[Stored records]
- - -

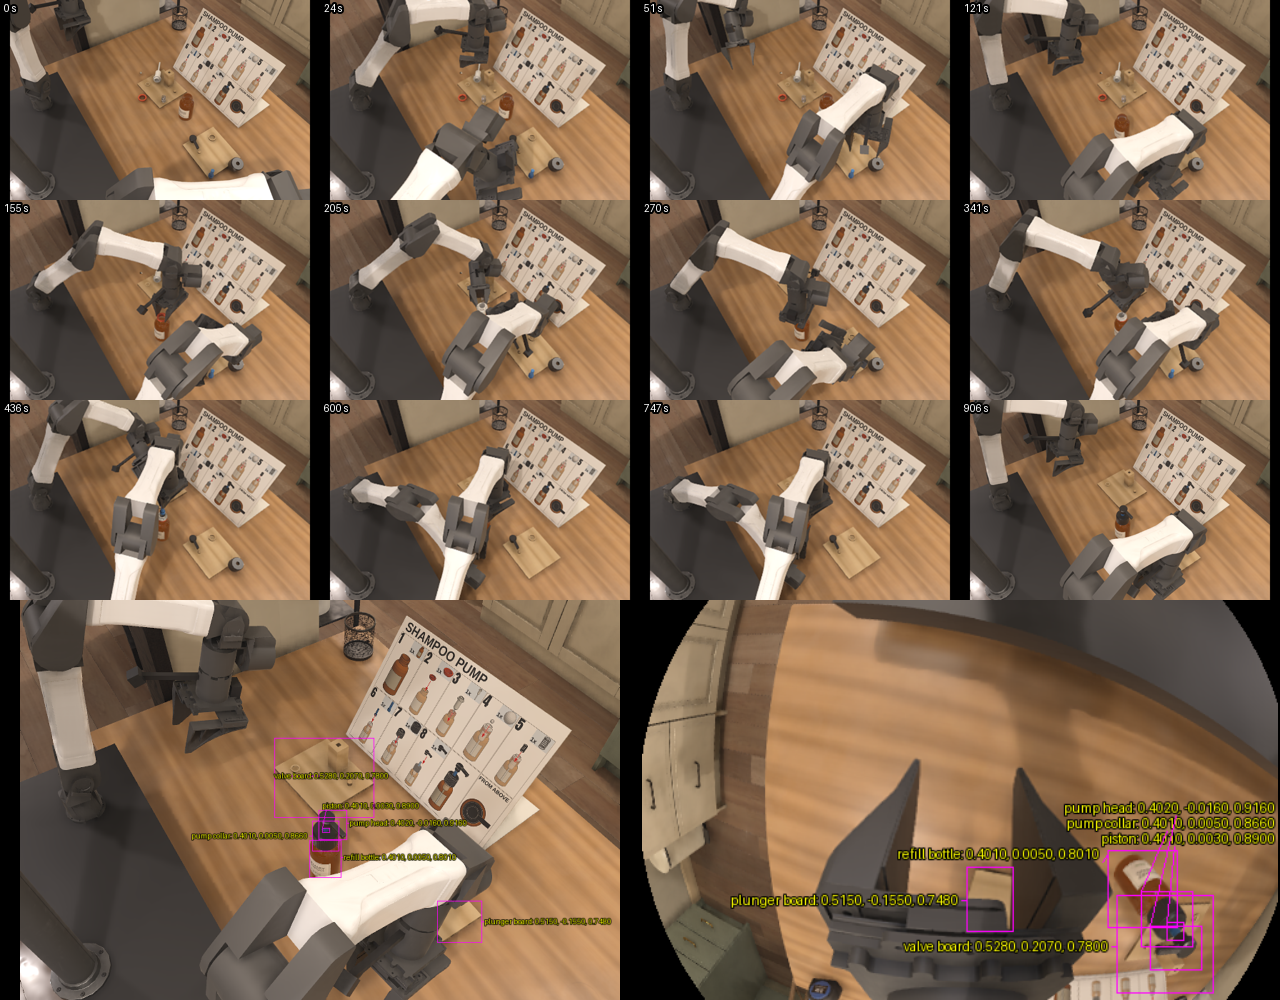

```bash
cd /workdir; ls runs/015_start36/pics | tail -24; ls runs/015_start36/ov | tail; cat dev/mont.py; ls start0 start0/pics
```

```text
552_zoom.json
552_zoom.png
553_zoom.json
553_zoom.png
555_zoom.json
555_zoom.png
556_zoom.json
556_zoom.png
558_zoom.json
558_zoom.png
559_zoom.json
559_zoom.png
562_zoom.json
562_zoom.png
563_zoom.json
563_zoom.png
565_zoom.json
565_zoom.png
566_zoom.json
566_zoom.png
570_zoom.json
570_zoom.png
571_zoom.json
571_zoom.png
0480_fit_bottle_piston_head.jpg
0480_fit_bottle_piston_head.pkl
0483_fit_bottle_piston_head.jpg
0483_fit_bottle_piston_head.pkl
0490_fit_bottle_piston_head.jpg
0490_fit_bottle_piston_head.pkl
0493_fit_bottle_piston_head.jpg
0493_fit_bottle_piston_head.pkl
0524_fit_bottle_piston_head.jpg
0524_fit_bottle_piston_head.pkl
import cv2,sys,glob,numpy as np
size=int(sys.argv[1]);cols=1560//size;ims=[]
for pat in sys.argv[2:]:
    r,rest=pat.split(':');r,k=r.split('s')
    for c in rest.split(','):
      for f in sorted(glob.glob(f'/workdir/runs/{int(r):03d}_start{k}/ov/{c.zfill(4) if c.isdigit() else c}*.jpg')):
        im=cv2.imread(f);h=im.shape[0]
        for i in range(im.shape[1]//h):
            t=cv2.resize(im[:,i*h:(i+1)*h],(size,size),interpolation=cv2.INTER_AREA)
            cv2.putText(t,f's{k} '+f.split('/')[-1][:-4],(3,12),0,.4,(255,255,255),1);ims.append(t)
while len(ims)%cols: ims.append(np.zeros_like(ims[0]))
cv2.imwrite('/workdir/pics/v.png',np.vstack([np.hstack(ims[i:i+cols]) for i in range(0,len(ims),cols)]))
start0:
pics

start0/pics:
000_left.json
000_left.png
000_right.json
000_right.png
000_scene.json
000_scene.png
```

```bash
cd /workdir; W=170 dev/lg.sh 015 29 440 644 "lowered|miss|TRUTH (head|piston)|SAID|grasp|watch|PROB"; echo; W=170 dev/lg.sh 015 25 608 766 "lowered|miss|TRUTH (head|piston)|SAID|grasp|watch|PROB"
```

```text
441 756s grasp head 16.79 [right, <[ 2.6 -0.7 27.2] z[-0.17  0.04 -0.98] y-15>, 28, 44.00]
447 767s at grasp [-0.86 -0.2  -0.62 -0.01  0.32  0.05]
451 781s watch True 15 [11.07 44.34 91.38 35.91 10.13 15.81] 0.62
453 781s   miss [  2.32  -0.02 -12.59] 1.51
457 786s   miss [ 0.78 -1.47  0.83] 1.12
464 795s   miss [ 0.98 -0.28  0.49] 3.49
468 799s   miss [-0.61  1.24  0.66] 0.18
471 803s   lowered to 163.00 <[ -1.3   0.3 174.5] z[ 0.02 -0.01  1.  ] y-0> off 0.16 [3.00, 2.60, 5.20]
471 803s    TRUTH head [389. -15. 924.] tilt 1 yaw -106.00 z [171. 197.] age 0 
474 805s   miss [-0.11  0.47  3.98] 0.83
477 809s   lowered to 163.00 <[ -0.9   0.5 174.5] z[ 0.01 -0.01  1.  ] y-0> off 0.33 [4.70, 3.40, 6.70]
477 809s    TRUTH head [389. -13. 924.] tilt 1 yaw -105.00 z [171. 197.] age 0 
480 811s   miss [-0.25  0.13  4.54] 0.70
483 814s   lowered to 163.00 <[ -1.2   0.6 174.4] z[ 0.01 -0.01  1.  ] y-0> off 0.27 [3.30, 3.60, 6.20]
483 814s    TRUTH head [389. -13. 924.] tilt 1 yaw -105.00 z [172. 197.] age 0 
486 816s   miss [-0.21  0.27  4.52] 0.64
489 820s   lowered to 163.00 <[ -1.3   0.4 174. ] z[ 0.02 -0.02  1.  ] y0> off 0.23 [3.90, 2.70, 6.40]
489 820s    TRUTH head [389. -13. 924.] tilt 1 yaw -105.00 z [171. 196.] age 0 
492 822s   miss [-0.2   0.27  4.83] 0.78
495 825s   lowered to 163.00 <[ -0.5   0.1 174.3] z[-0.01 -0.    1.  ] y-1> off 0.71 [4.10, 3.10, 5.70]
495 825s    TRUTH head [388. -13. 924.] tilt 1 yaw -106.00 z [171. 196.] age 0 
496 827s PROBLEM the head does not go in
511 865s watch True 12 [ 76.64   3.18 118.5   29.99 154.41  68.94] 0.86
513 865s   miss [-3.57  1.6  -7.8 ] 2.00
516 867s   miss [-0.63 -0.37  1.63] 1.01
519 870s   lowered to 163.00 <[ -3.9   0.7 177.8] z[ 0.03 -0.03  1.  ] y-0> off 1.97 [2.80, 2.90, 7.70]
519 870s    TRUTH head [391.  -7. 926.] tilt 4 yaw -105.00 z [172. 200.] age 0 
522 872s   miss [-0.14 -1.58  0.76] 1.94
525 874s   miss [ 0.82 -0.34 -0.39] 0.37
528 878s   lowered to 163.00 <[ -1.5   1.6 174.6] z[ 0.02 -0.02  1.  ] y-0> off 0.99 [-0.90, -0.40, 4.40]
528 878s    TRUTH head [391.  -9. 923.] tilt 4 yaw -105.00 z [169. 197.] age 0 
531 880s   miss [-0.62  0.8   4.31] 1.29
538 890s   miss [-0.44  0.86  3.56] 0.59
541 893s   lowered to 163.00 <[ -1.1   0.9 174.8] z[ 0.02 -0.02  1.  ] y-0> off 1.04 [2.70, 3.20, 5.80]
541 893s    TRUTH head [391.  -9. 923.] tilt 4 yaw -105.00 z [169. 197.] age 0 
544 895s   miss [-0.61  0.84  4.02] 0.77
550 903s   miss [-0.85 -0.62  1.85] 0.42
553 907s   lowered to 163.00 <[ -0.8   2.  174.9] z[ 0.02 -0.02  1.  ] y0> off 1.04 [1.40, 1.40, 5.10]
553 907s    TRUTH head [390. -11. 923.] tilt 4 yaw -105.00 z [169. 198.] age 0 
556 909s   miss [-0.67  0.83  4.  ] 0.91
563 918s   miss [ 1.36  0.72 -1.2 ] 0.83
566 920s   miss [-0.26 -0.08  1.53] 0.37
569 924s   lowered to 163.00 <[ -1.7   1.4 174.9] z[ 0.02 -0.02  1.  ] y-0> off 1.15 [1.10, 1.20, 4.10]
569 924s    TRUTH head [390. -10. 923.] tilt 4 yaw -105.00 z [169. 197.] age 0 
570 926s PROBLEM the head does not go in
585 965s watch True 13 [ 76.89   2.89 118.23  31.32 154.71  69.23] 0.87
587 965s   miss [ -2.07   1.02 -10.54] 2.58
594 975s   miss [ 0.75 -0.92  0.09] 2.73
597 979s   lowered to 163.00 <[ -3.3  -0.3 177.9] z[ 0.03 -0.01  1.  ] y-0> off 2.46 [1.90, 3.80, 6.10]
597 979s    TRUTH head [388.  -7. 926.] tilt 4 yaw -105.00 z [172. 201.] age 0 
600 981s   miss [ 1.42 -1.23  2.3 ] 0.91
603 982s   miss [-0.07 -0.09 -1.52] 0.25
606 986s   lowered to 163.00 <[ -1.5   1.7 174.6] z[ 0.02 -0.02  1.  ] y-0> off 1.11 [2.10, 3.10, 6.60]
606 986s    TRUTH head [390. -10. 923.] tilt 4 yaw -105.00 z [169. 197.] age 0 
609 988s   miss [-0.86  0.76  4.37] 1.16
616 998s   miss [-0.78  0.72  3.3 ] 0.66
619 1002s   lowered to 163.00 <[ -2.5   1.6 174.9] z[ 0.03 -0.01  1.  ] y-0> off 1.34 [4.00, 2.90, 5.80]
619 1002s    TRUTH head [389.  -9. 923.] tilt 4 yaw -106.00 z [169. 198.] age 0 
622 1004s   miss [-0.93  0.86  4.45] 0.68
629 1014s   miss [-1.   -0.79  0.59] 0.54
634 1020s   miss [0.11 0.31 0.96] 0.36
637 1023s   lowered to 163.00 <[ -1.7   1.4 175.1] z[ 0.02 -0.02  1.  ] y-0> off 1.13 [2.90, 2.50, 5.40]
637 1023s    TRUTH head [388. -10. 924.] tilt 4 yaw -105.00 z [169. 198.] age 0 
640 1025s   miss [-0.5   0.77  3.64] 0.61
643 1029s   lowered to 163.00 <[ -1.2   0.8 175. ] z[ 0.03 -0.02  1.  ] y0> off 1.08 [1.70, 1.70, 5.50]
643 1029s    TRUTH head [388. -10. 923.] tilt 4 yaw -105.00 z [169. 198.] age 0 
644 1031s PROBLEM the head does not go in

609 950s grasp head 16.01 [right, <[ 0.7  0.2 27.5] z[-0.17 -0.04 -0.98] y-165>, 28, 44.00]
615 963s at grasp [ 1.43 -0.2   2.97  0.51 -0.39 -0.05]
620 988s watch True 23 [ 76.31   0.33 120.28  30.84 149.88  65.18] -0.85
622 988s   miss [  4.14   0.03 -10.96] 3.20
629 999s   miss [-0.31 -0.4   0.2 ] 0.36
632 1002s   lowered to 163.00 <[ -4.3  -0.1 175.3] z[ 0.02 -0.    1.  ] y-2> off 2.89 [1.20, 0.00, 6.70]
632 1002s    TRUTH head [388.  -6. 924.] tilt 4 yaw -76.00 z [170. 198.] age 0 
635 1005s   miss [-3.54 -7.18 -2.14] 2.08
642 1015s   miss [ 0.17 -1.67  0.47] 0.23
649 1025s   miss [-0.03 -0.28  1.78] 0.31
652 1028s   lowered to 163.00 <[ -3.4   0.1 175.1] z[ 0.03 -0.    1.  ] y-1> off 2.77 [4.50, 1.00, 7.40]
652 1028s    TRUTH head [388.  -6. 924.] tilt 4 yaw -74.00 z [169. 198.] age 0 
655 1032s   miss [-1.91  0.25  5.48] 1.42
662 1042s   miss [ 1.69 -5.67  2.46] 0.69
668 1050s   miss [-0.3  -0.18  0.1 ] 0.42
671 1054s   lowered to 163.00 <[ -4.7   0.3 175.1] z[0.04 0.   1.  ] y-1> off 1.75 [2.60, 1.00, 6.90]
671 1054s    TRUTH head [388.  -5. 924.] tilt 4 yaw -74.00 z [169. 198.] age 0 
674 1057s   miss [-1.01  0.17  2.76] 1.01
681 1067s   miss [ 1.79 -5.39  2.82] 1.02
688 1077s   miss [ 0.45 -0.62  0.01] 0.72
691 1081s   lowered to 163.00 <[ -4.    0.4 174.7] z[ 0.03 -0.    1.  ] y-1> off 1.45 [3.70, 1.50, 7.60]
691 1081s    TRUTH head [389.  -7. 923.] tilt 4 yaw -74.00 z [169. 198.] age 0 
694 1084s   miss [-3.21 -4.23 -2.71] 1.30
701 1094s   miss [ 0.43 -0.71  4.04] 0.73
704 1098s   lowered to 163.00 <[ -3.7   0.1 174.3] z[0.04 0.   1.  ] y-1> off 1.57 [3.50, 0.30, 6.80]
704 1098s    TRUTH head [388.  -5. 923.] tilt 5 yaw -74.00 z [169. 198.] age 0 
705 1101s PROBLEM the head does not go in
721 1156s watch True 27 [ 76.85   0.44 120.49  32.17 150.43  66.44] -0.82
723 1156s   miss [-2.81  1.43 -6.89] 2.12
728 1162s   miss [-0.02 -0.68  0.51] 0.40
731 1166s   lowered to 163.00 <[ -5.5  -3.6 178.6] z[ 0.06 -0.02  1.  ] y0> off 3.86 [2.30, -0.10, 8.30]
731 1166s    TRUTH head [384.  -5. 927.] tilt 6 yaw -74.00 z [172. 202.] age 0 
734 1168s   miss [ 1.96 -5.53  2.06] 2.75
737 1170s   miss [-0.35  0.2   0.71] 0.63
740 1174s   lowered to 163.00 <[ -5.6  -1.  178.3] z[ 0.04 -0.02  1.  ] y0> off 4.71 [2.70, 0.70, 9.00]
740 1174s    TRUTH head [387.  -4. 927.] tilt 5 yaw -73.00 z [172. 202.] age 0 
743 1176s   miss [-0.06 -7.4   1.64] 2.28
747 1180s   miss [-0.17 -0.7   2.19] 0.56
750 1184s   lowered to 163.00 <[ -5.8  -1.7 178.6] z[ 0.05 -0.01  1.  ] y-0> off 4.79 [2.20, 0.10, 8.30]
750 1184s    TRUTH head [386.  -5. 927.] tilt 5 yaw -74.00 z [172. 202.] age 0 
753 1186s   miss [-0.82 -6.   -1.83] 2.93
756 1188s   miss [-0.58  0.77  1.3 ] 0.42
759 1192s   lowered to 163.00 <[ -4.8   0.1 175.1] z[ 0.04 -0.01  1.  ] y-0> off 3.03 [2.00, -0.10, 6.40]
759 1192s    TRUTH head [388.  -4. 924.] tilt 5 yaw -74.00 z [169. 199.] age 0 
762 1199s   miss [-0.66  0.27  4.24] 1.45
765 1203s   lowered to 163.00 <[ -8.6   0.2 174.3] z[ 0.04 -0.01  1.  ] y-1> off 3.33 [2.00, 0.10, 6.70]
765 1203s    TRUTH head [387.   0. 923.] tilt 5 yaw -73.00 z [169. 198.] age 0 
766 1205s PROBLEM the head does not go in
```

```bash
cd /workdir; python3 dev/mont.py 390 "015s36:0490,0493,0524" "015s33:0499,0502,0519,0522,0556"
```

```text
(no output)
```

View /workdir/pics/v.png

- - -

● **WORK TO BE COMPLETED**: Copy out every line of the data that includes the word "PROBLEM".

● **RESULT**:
496 827s PROBLEM the head does not go in
570 926s PROBLEM the head does not go in
644 1031s PROBLEM the head does not go in
705 1101s PROBLEM the head does not go in
766 1205s PROBLEM the head does not go in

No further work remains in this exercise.